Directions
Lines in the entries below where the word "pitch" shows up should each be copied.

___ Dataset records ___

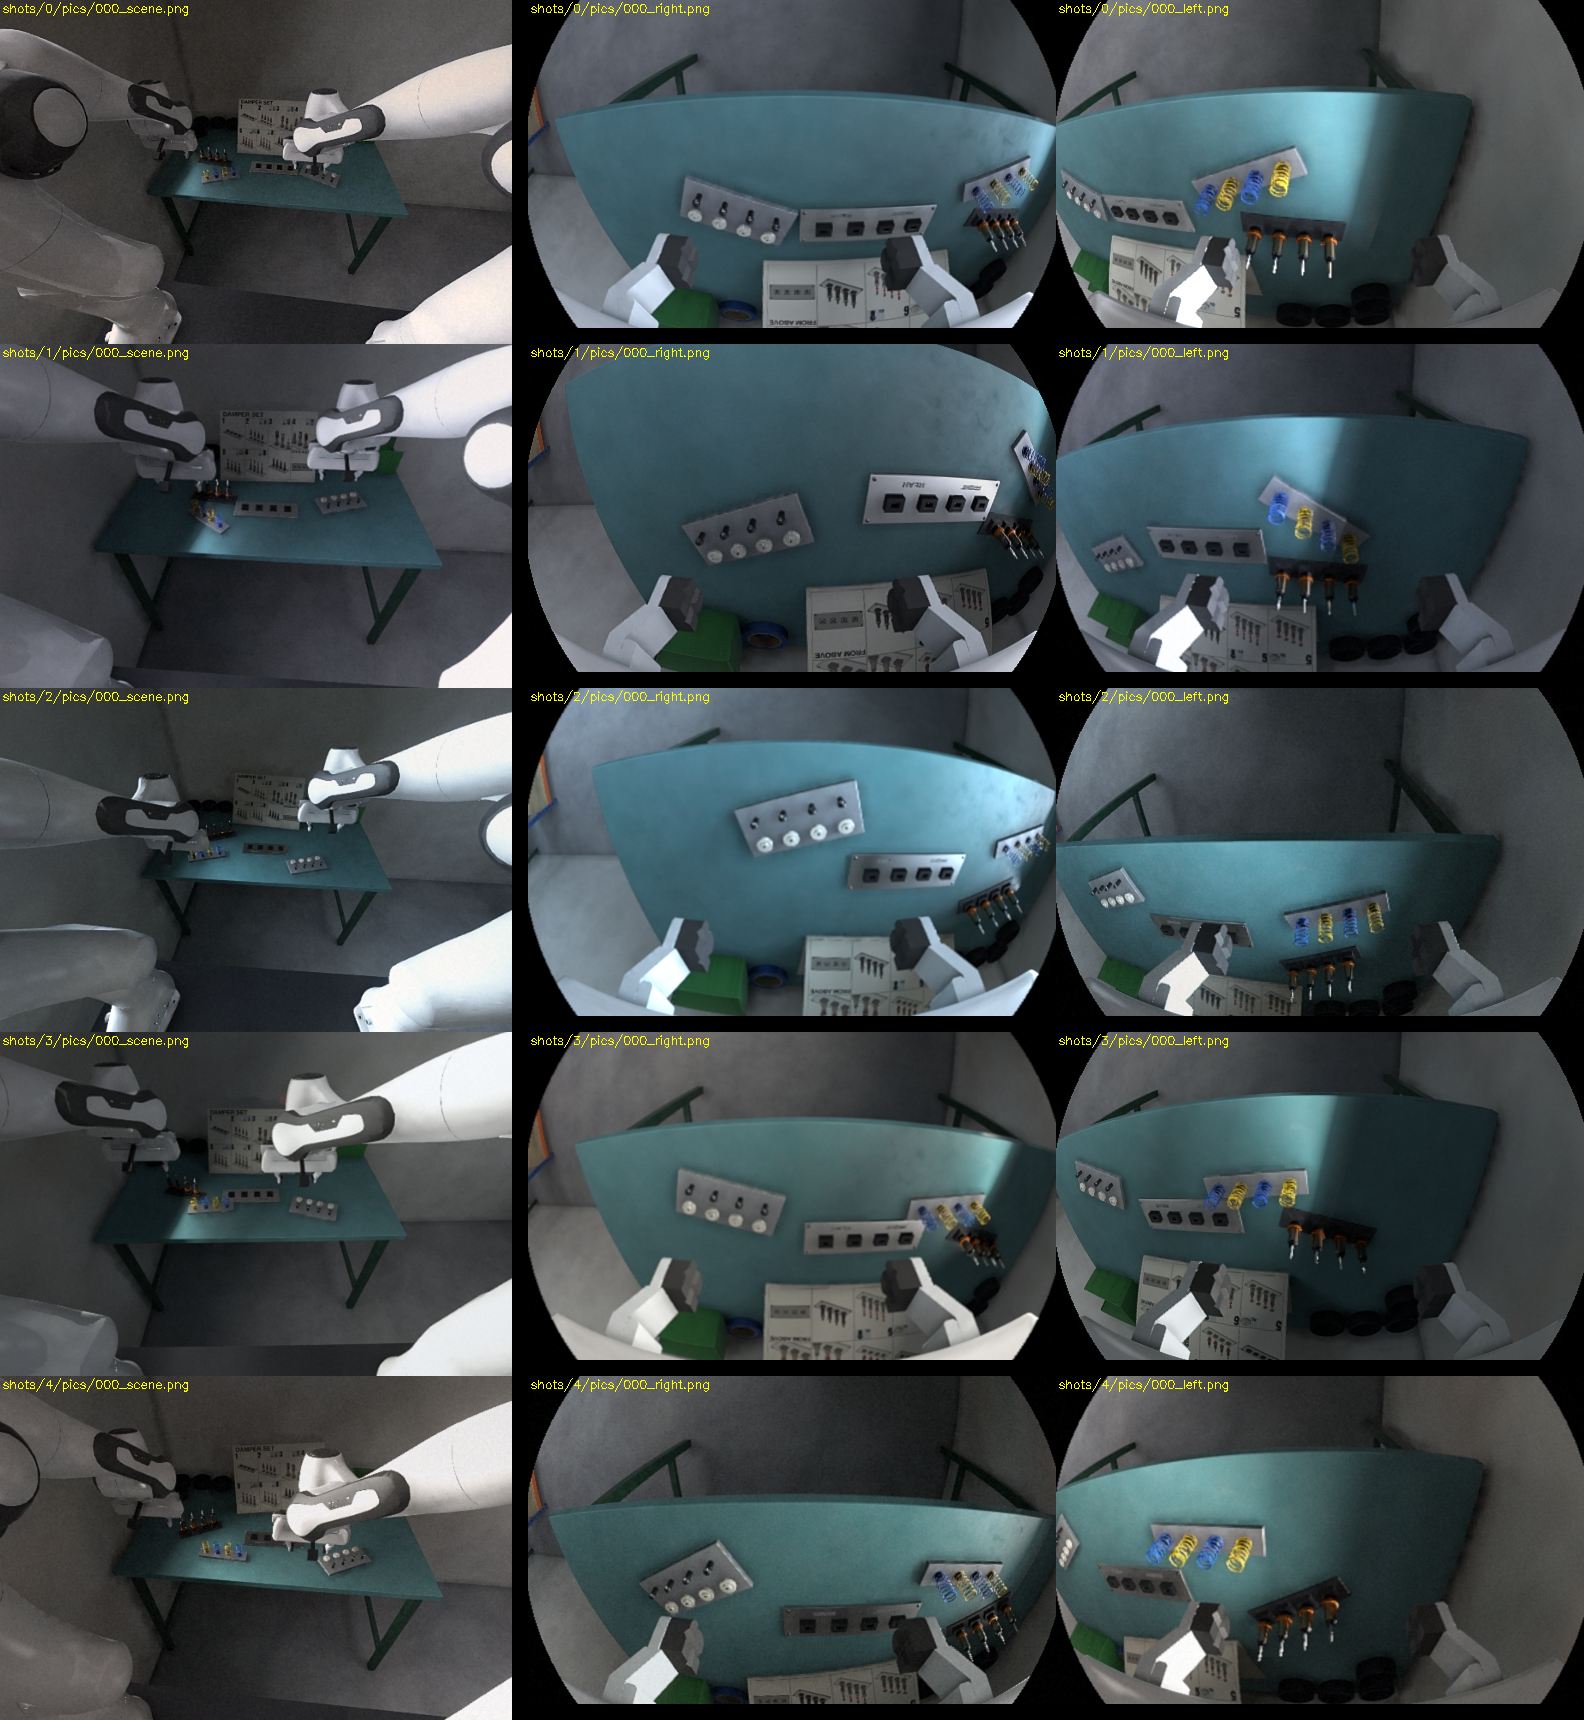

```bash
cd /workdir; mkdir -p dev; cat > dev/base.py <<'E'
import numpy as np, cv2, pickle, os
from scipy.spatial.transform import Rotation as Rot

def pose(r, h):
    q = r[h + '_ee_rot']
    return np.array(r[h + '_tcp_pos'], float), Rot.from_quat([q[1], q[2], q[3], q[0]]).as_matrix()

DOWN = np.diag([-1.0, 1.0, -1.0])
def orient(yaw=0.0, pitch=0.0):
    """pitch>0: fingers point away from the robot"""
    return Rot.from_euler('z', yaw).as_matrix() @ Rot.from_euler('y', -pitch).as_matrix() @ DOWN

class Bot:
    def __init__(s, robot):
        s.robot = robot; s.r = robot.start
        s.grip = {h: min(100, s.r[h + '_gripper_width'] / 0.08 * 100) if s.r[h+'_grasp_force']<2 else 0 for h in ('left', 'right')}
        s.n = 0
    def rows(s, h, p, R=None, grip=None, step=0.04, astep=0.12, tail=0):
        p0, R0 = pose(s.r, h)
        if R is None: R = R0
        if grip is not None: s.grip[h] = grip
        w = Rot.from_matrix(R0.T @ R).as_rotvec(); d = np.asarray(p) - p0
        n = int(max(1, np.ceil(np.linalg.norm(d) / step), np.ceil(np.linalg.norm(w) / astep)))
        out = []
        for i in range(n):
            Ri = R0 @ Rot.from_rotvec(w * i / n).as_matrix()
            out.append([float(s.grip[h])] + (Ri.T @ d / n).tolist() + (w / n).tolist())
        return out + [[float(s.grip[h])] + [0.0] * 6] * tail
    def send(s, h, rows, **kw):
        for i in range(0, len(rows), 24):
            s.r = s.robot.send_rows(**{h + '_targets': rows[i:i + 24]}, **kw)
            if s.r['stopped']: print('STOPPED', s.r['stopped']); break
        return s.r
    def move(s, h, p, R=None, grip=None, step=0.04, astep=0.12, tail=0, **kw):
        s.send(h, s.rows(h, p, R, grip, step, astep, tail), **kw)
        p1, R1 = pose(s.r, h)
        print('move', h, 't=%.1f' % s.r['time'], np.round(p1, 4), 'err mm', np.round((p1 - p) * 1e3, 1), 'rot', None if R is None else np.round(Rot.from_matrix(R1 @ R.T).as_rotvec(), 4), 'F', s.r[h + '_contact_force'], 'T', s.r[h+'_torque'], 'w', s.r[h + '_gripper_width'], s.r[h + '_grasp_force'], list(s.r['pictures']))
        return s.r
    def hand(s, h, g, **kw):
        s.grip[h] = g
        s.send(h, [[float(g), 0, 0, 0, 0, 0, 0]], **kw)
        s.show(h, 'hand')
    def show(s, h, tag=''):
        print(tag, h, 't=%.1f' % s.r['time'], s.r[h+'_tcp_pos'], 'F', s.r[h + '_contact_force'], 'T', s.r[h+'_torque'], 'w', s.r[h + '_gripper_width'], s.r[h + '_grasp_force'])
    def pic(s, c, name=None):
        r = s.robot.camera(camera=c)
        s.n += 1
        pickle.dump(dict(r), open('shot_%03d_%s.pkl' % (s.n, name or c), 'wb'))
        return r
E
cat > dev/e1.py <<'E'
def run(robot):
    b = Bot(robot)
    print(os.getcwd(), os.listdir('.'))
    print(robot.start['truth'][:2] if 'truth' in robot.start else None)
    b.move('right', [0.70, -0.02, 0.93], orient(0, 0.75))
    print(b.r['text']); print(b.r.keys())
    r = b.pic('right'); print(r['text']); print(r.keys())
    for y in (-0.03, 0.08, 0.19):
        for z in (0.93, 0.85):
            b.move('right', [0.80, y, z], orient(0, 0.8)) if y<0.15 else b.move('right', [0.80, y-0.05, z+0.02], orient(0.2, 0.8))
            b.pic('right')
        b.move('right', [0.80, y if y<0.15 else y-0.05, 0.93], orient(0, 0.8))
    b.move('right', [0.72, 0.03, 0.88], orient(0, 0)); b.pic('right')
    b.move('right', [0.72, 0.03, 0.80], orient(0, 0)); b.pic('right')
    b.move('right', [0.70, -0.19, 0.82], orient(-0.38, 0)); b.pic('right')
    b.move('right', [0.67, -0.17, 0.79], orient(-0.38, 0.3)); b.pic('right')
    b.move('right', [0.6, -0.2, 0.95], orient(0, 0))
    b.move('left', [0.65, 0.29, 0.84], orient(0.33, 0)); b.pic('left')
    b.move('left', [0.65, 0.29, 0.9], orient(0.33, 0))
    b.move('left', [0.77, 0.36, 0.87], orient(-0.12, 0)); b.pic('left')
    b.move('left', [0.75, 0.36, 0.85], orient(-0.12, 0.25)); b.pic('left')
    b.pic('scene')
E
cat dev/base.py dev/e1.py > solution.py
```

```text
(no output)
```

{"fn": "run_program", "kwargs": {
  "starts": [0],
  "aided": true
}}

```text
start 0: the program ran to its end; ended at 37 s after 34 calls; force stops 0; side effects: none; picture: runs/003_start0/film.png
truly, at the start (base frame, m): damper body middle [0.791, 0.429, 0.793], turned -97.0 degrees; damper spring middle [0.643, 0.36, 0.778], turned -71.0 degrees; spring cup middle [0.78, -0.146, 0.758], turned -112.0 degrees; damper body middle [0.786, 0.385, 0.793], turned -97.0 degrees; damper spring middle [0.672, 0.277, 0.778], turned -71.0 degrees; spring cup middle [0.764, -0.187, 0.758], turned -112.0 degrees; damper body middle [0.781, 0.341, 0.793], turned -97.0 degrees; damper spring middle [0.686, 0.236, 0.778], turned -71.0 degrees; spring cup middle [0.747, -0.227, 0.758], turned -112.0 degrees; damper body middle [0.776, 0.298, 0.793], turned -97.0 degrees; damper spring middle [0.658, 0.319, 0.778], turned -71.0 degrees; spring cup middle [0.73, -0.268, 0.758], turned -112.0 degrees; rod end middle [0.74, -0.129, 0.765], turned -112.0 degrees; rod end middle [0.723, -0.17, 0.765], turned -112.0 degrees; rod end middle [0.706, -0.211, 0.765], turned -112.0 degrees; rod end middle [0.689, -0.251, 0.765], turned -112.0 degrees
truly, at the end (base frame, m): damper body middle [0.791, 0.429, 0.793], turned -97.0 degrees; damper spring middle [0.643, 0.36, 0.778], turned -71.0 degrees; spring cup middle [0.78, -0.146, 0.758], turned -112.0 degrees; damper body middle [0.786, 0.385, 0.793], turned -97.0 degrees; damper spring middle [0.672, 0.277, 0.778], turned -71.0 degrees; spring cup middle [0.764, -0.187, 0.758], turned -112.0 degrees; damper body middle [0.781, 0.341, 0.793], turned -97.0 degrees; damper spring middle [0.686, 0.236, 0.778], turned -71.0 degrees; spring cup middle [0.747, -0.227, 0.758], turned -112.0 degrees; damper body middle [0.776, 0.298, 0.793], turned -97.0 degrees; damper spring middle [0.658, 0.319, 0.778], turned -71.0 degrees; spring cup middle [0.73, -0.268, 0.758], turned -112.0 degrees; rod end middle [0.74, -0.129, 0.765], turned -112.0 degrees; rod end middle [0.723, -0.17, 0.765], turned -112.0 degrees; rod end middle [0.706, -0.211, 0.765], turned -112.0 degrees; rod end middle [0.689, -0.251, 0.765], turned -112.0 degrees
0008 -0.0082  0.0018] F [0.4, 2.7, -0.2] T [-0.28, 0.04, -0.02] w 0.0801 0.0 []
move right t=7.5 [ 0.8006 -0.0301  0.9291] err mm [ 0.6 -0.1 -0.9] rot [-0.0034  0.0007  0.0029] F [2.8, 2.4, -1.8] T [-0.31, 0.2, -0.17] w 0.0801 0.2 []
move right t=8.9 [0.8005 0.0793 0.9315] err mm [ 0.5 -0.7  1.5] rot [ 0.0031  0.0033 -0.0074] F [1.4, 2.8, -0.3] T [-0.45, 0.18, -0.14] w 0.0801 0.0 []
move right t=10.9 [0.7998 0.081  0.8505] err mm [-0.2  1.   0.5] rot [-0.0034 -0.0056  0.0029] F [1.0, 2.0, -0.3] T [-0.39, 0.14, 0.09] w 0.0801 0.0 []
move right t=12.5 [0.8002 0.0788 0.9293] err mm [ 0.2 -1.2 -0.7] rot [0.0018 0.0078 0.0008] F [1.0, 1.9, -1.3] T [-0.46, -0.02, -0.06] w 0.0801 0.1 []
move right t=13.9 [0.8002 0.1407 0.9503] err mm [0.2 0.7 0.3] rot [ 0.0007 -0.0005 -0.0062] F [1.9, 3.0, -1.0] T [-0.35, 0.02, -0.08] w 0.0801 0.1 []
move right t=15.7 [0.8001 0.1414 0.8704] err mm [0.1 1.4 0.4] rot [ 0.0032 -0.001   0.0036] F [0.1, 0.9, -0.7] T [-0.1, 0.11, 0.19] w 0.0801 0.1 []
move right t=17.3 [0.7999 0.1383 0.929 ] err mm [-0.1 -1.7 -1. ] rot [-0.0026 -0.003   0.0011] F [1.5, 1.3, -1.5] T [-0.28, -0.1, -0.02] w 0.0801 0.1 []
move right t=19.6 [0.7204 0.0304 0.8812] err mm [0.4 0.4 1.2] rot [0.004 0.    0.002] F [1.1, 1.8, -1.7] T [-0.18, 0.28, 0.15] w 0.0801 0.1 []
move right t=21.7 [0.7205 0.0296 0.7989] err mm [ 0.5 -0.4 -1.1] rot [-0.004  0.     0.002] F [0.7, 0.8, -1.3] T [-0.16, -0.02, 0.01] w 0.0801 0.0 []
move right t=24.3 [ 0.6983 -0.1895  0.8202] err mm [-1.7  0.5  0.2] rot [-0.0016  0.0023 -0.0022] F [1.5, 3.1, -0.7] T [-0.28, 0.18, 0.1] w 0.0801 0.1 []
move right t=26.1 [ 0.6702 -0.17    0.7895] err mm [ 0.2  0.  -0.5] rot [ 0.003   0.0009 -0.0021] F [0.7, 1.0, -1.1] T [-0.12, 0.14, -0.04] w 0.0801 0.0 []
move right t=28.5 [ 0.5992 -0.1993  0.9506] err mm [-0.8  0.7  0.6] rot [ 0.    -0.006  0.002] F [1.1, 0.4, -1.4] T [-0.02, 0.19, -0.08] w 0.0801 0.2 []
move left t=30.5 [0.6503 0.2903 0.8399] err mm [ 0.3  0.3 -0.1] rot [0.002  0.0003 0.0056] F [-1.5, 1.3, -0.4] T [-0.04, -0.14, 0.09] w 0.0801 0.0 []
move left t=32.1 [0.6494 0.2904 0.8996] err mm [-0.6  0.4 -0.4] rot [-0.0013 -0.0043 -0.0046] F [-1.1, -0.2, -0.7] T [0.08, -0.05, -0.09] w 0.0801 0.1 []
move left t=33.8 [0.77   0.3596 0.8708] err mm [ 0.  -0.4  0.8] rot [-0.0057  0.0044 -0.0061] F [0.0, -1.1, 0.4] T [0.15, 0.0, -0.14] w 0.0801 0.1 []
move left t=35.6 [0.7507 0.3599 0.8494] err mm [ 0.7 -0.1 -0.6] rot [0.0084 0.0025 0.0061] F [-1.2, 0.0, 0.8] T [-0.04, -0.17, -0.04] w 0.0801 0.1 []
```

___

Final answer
def orient(yaw=0.0, pitch=0.0):
    """pitch>0: fingers point away from the robot"""
    return Rot.from_euler('z', yaw).as_matrix() @ Rot.from_euler('y', -pitch).as_matrix() @ DOWN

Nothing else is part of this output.